Despite attracting only a limited number of card-carrying members, the Canaanites had a long-lasting cultural influence (Shavit, 1987). In 1946, professional peace activist Uri Avnery, who tried to dissociate his idea from the Canaanites’ pan-Hebraic imperialist impulse, generated an alternative conceptualization of space and identity. His ‘Semitic Region’, or Merhav Hashemi, recognized Semitic commonalities with the Arabs across the region, which, he believed, could form a Semitic Federation (Diamond, 1986: 94). ‘To Avnery’, James S. Diamond writes, ‘this Semitic Revolution would be the final stage of the process that began with the Zionist Revolution (which he felt had accomplished its goals and had dissipated) and continued with the Hebrew Revolution’ (p. 94). It is on the basis of this vision that Avnery and his allies resisted the UN Partition Plan 181 to splice up Palestine and divide it between Palestinians and Zionists. Diamond identifies the roots of Israeli post-Zionism in Avnery’s early proposal. Clearly, elevating categories such as Semitic commonality is highly problematic and does not escape the critique of (ethnic) hegemony. Nor does it escape the ironies highlighted by Anidjar concerning how Europe had produced the ‘Semites’ as a racist category, enabling it to conflate both its ‘others’, Jews and Muslims (read Arabs). Likewise, post-Zionist proposals ignore the many complex religious meanings people attach to their collective belonging. However, these alternative modes of imagining Israeli identity in relation to space challenge the Euro-Ashkenazi estrangement from the Middle East and its ambivalent reliance on a secularized political theology. Thus, the movement offers a historical example (with some tentacles into the present) of thinking regionally through a different lens. Yet this thinking was, like Zionism, based on secularized (and archeologically verified) biblical narratives. The Canaanites connected with the ‘Arabs’ of the region through an intellectual maneuver that carried with it the Zionist motif of return and redemption. The Arab-Jews’ connection to Arabness and being in the Middle-East is embedded in their actual memories and histories. The Arab-Jewish narrative, therefore, offers a crucial building block for re-orienting sociological thinking about Israel/Palestine as it is located regionally.

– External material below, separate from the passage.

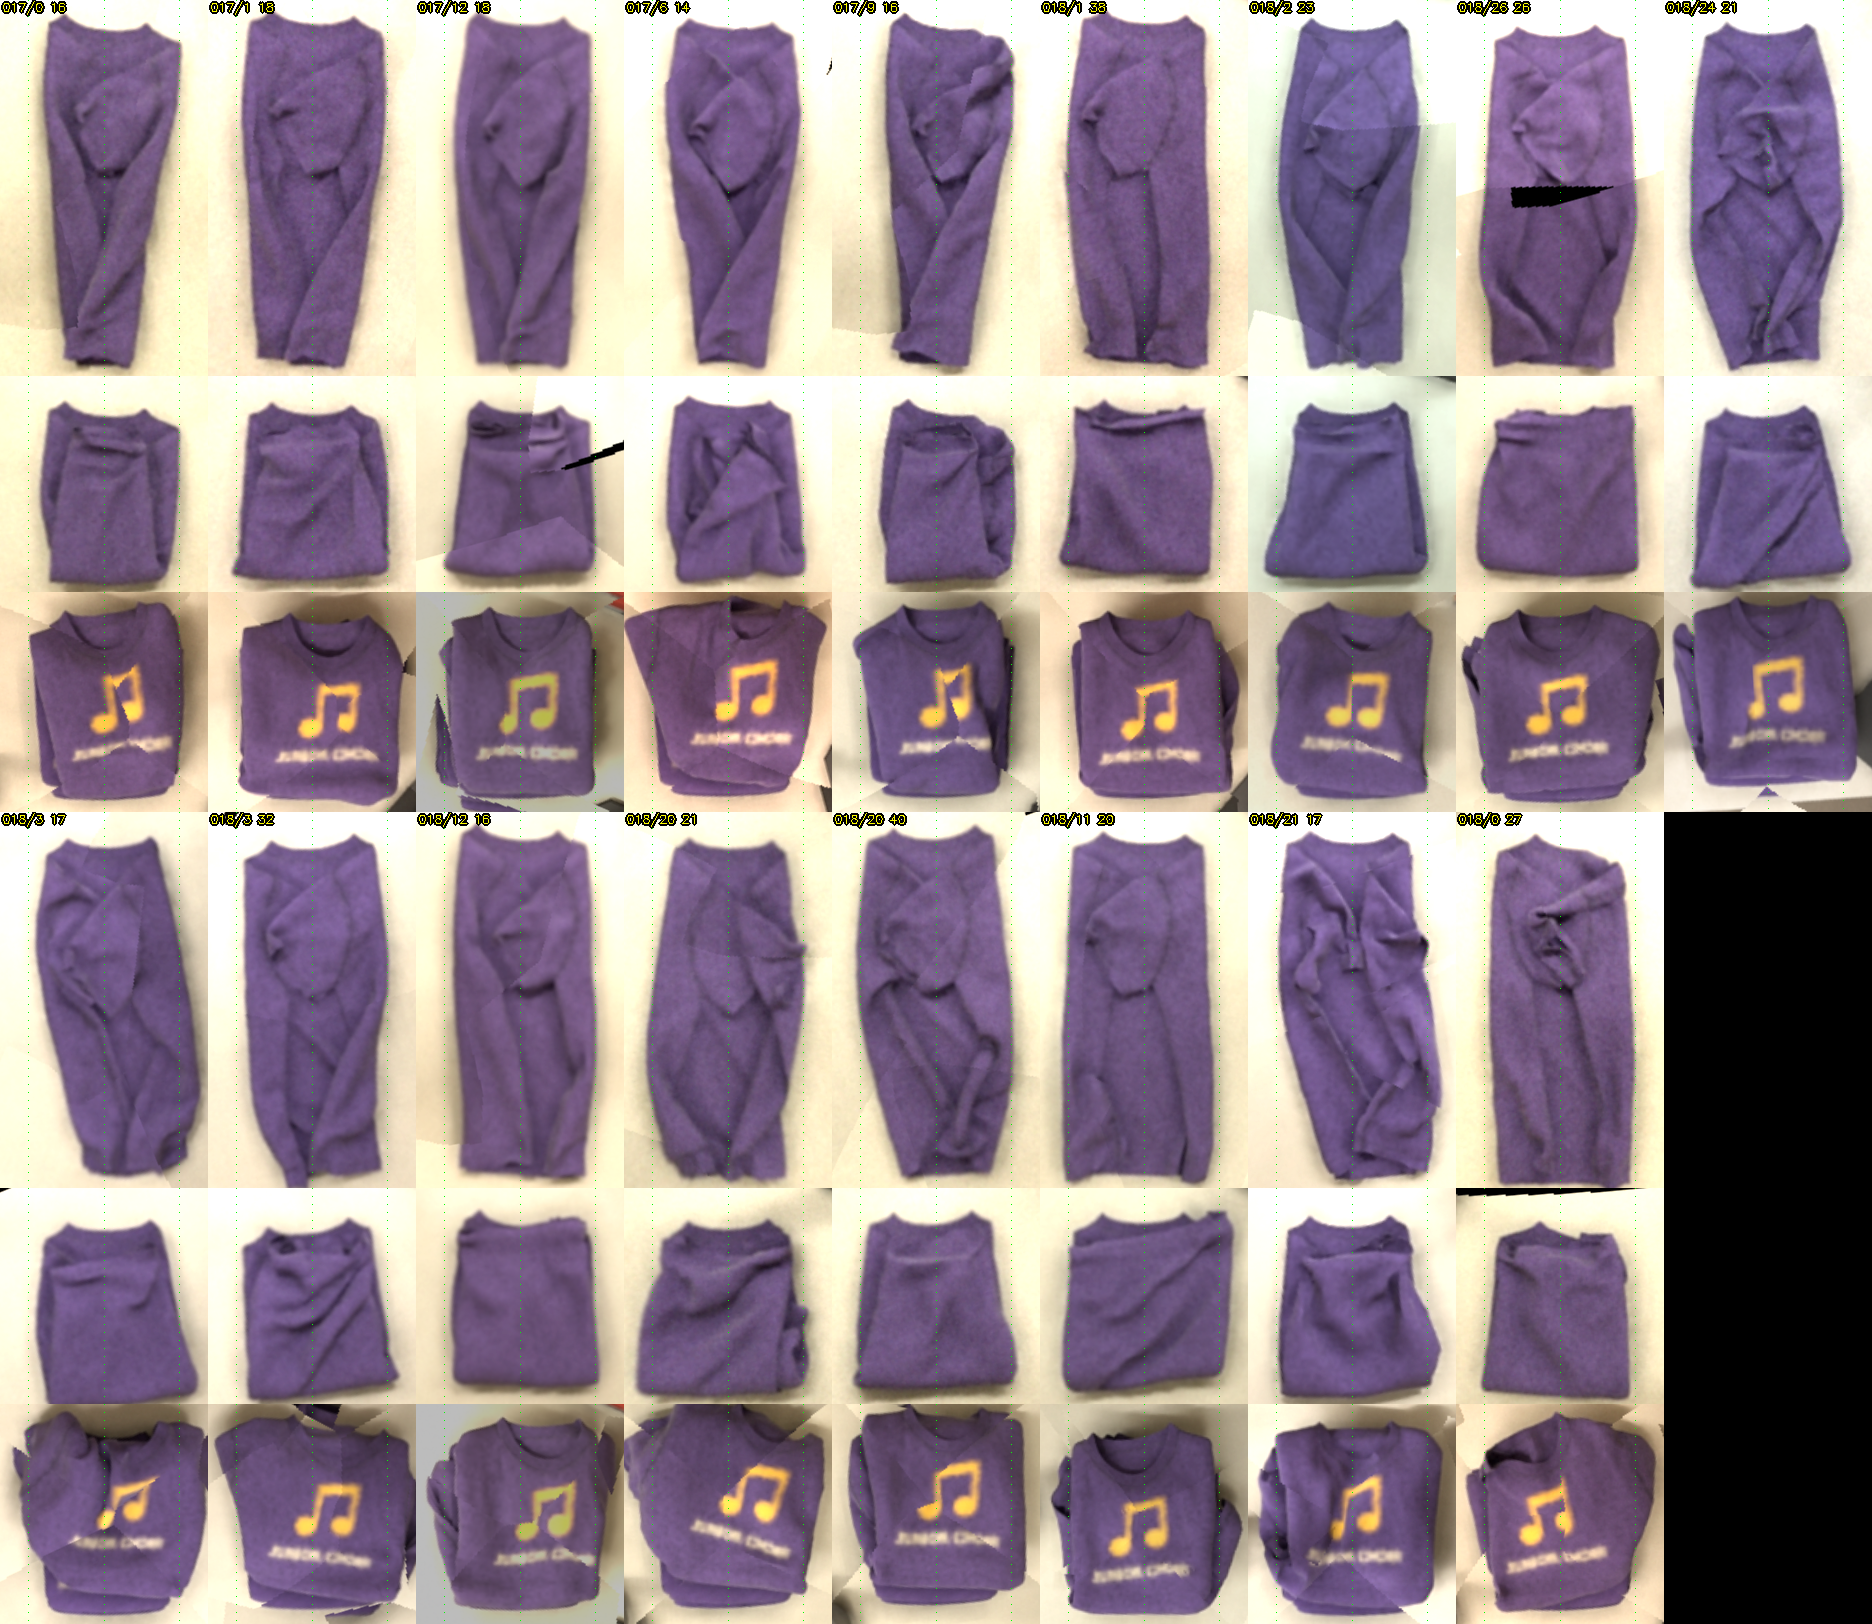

Ultimately, if Jewish learning and activism do not address questions of socioeconomic, political, and cultural marginalization of the Mizrahi sector as it relates to the much more detrimental marginalization of Palestinian-Israelis and the Occupation of non-Israeli Palestinians, the effort to localize and embolden Jewish identity will be limited in scope. On the other hand, if the marginalization of the Mizrahi sector is exclusively foregrounded as a cause and a grievance without attending to the interconnections between Mizrahi and Palestinian narratives and predicaments, the forcefulness of the critique is highly diminished and to a certain degree participates in the hegemonic logic (see below). Shas, a political party and social movement, offers an example of a religiously grounded and led Sephardi group, with broad appeal across the spectrum of religiosity among Mizrahi publics (Lehman and Siebzehner, 2006; Yadgar, 2003). Importantly, Shas began under Ashkenazi leadership but has rapidly transformed since its founding under the Ashkenazi Rabbi Shah in 1984. The early Mizrahi leadership of the party consisted of rabbinical students coming out of Ashkenazi yeshivahs, dressed like Eastern European Jews but focused on the needs and grievances of the Mizrahi sector. Many non-observant Mizrahi Jews voted for Shas primarily because of its ‘Mizrahi ticket’ and its social and educational services, which secured resources that have since become the main focus of Shas’s coalitional negotiations within a context of proportional representation in the Knesset. As the refrain in so many other contexts goes: amid the failures of governmental infrastructure, those who are in the trenches, so to speak, and provide necessary child care, diapers, schooling, and shelter win loyalty among recipients of their services.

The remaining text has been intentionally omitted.